What about the guard? Chloe had asked.
He was big, Nicky said, but that also meant he was slower than them. And the thing was, he wouldn’t be standing where they intended to go.
“You ever play basketball?” Chloe had asked.
“Sure.”
“We fake him out. Look like we’re going one way, he moves to block, we go the other way.”
“He’ll think we’re heading for the front door.”
Chloe said, in a voice loud enough to be picked up by their captors, “Gotta pee.”
She went into the bathroom and closed the door. She grabbed a hand towel, wrapped it around the drinking glass sitting on the shelf above the sink and lightly rapped it on the edge of the porcelain sink until she heard it shatter.
Then she set the towel down in the bottom of the sink and carefully unwrapped the glass, now in several pieces. Chloe examined the shards and picked two larger pieces she believed would suit their purposes. They needed to be large enough to be effective, but small enough to be concealed in their hands. About the size of a book of matches.
She set the two curved pieces next to the taps, then gathered up the rest of the shards in the towel and put them in the garbage receptacle. She wadded up some tissues and tossed them over the glass to hide it. She flushed the toilet, for the benefit of any bedroom listening devices, and rejoined Nicky on the bed.
They were sitting atop the covers, their backs propped against the headboard. Chloe tucked one of the two pieces of glass just under Nicky’s jeaned leg. They were both fully dressed, shoes on.
“It’s sharp,” she whispered.
“Duh,” Nicky said.
The glass briefly caught on the bedspread as Nicky reached down and palmed it. Then, in a normal voice, she said, “I gotta move around.”
She hopped off the bed and began to pace the room, her path taking her close to the door with every lap. The plan was simple. When the maid came back for their tray, Nicky would keep the door from closing while Chloe kept the maid in check by threatening to cut her.
Simple.
Nicky might have tried something like this long before now, but the rest of the escape plan needed Chloe’s skills to be executed.
Nicky, still speaking so that she could be heard, “Tell me again what a DNA agreement is?”
“Not DNA,” Chloe said. “NDA. Nondisclosure agreement. We sign it, they pay us, and we agree never to be tattletales.”
“But what if we told anyway?”
“They could sue us and we’d have to give the money back and maybe even more. And we’d have to hire lawyers to fight it for us and we’d be in debt up to our assholes.”
“Even if holding us here is against the law?”
Chloe shrugged. “You really want to challenge this? If it gets us out of here? You don’t want enough money to have you set for life? Because believe me, they’re going to have to pay up to keep us quiet.”
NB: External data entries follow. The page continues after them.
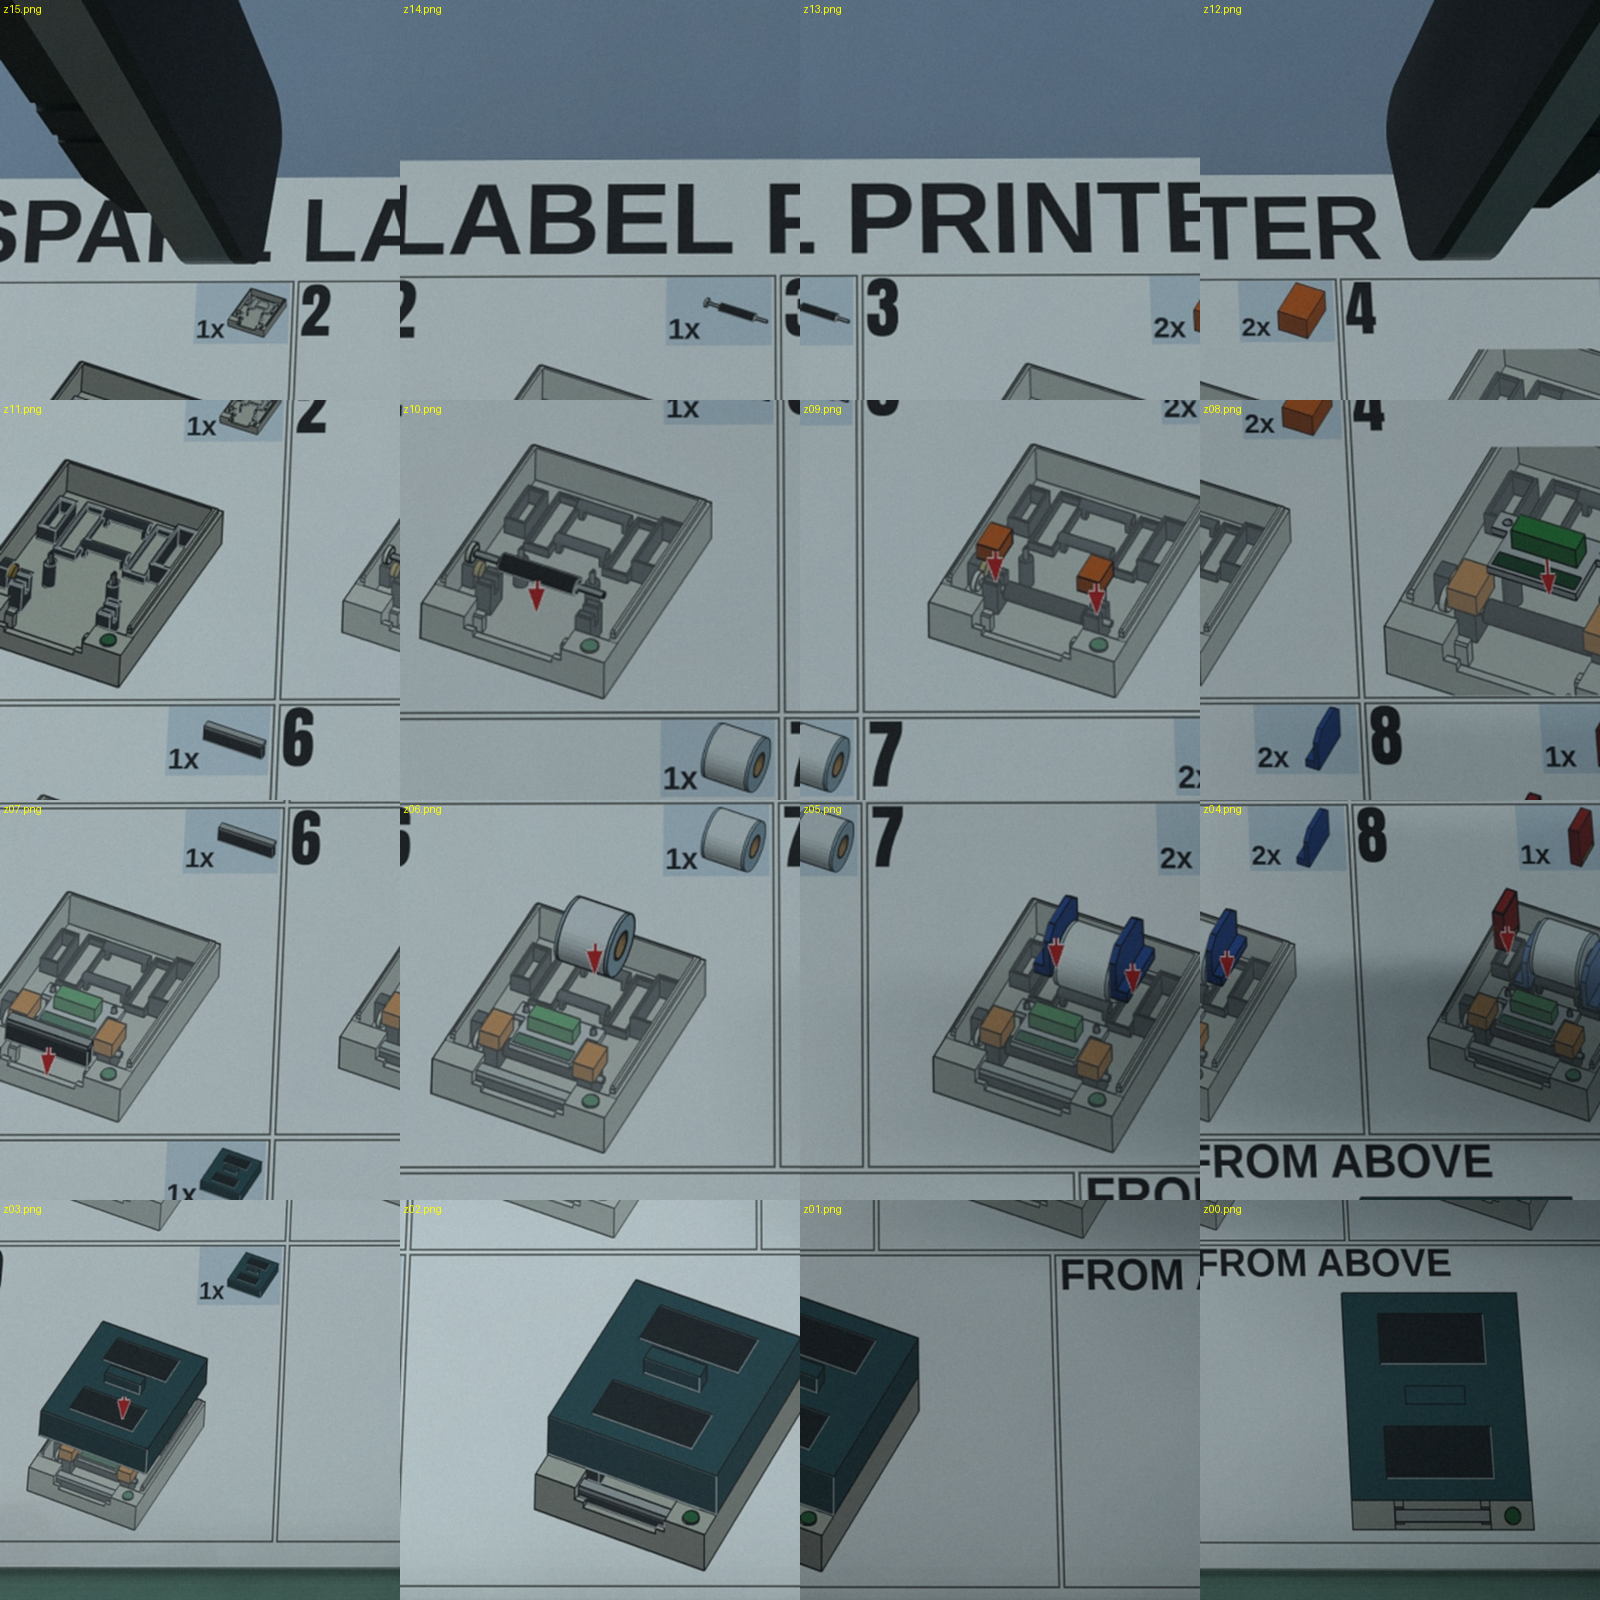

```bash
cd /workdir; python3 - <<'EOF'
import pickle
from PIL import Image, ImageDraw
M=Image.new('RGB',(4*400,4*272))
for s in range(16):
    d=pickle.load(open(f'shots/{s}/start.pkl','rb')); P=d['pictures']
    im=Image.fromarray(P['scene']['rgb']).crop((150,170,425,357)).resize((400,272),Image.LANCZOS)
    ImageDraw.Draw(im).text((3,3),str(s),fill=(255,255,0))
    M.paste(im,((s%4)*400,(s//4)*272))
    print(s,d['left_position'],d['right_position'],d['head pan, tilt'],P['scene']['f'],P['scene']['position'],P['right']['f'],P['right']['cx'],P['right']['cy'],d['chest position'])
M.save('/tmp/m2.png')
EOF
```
They believed their performance was Oscar-worthy.
“Fine,” Nicky said. “If all I got to do is sign something, I’ll do it. How much money you think they’ll give us?”
Chloe shrugged. “Thousands, I bet. This Pritkin guy’s loaded, right?”
“Uh, look around,” Nicky said. “He’s got more money than—”
Knock knock.
Chloe got off the bed. Nicky stopped her pacing two feet from the door.
Chloe felt the glass shard digging into her palm as she delicately closed her hand around it. The slightest squeeze and she’d start to draw blood.
Nicky was doing the same. They exchanged a quick glance.
Here we go.
The door began to open.
Sixty-One
New York, NY
On the first part of their trip into Manhattan, as the sun was setting, Dorian had asked to sit in the back with Miles. Gold was put up front next to Charise.